Qui peut soigner les élèves-infirmiers ?
- Pauline Bluteau
- 24 nov. 2017
- 3 min de lecture

Ils soigneront bientôt nos petits bobos, s'occuperont de nos enfants ou de nos parents, se déplaceront dans nos campagnes et tenteront de calmer nos angoisses. Mais ce que nos futurs infirmiers et infirmières ne savent pas, c'est qu'ils se sont lancés dans un véritable parcours du combattant. Pour le meilleur et surtout pour le pire.
Chaque année, près de 90 000 étudiants font leur entrée en IFSI (institut de formation en soins infirmiers). L'école dure trois ans. Trois années durant lesquelles les étudiants partagent leur temps entre ingurgiter des centaines de noms de maladies et travailler dans les différents services des hôpitaux. Trois années durant lesquelles ils apprennent à prendre soin de leur patients, au détriment de leur propre santé.
C'est en tout cas ce qu'a voulu mettre en avant la Fédération nationale des étudiants en soins infirmiers (FNESI), dans une enquête publiée en septembre dernier. 14 000 étudiants y ont participé et le bilan est édifiant. 81,5% d'entre eux ont déjà envisagé d'arrêter leur formation au cours de leurs trois années d'études. À l'origine de ce mal-être : des stages souvent négligés par l'équipe soignante.
Des étudiants traumatisés
« Harcelée moralement pendant un stage il y a un an, cela m'a conduite à une dépression. J'ai vécu ce stage comme un réel traumatisme », confie une étudiante. Cette expérience, la jeune fille n'est pas la seule à l'avoir subi : 80,4% des étudiants interrogés pensent que leurs études ont un impact négatif sur leur santé, à la fois physique et morale. « Cette formation n'est pas à la hauteur de toutes les valeurs que l'institut essaye de nous inculquer au cours des trois années d'études. Elle est loin d'être bienveillante et humaniste », continue un élève.
Lors de leurs stages, les futurs infirmiers prennent conscience des réalités de leur métier. Des situations de stress, des services en sous-effectif, des patients qu'ils n'ont pas le temps d'apprendre à connaître... Les étudiants ne sont pas correctement encadrés et leur santé morale est la première à en pâtir. 61,8% d'entre eux estiment être épuisés psychologiquement, souvent voire tout le temps. Et 78,2% se disent stressés.

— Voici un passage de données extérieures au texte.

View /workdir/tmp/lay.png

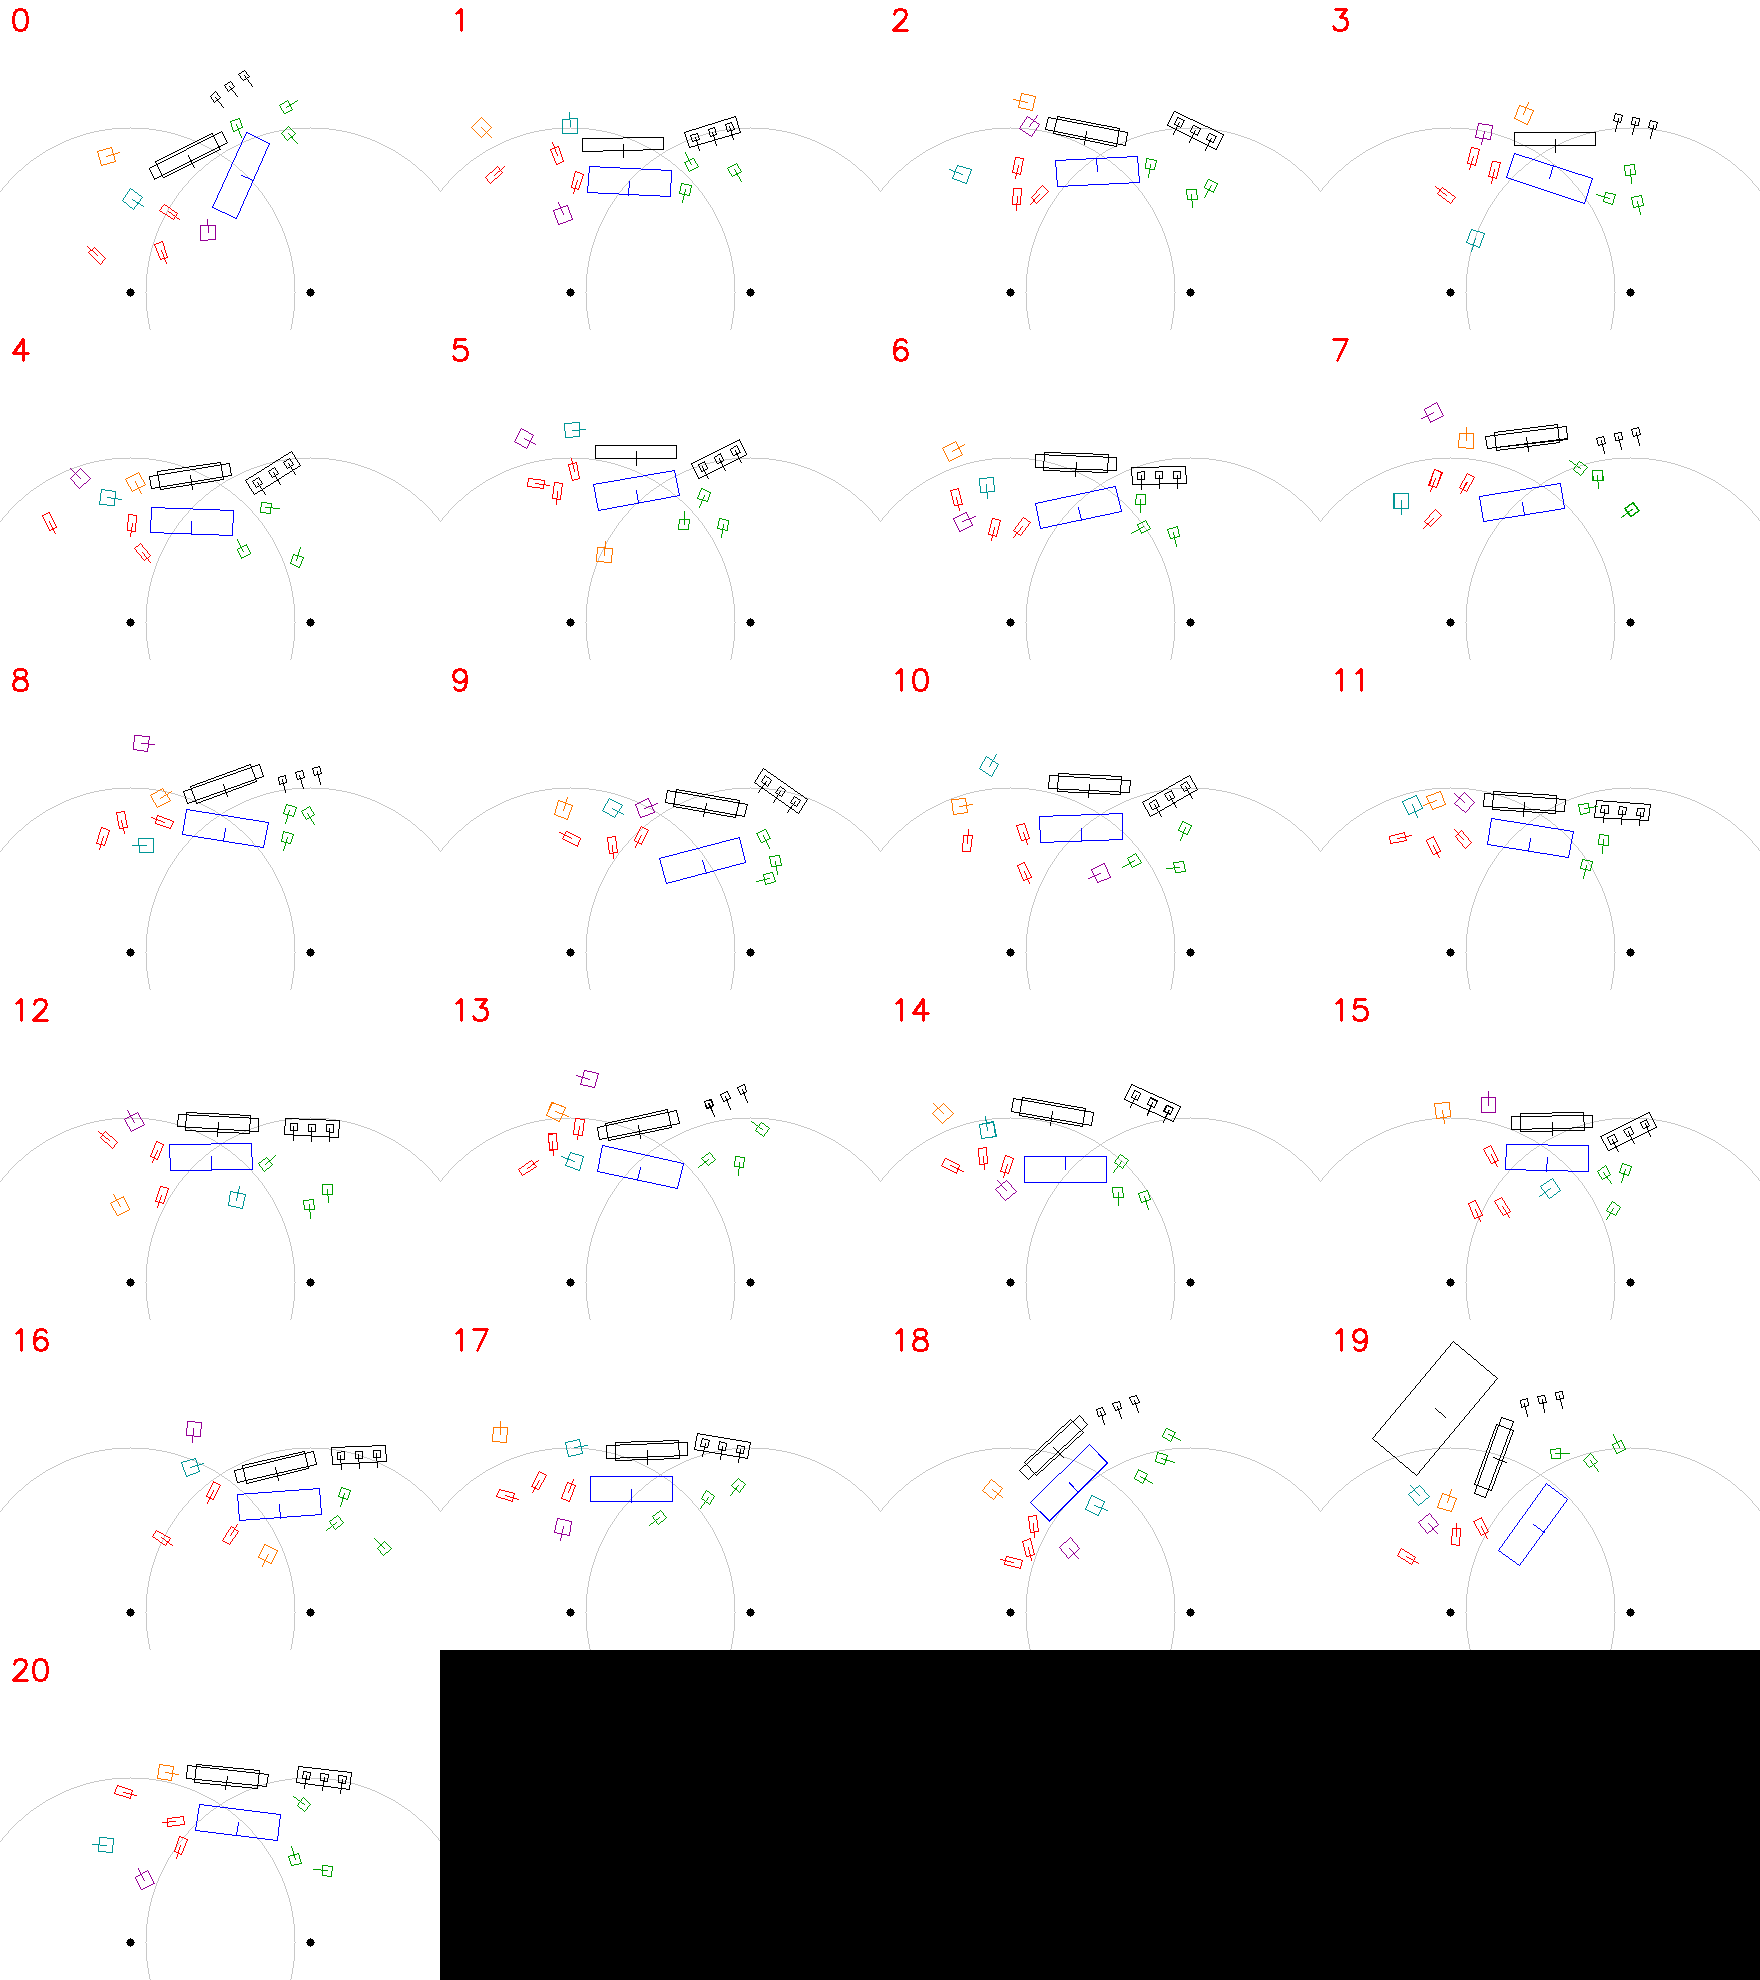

Les chiffres vont même encore plus loin : 19% des étudiants ont déjà souffert de dépression au cours de leur formation, 33,9% ont déjà eu une crise d'angoisse et deux étudiants sur dix consomment de la drogue. « Je ne fumais presque jamais avant d'entrer à l'IFSI, puis j'ai augmenté progressivement ma consommation de cannabis à cause du stress presque permanent », témoigne un étudiant.
Un véritable cercle vicieux
Épuisés psychologiquement, c'est ensuite la santé physique des étudiants qui se dégrade à toute allure. Malmenés durant leur stage, incompris, pas écoutés et parfois même harcelés, les futurs infirmiers perdent le contrôle d'eux-mêmes. Ils ne font plus de sport, dorment de moins en moins bien et vont souvent travailler la boule au ventre.
D'après l'enquête, 50,6% des étudiants estiment que leur santé physique s'est dégradée depuis leur entrée en IFSI. Et 75,4% sont épuisés physiquement. « J'ai perdu 10 kg en première année. Je craignais ma rencontre avec les patients à l'entrée en formation. Aujourd'hui, ce sont les soignants que je crains », explique une étudiante. « Cet épuisement psychologique à long terme (stress, manque d'envie et de confiance...) a fini par impacter ma santé physique. Je suis aujourd'hui dans un cercle vicieux. Je pense sérieusement à arrêter la formation », poursuit une autre.
Pour éviter d'en arriver là, la FNESI propose la mise en place de suivis psychologiques individualisés au sein des instituts. Mais la route semble encore longue pour faire entendre la voix de notre futurs soignants.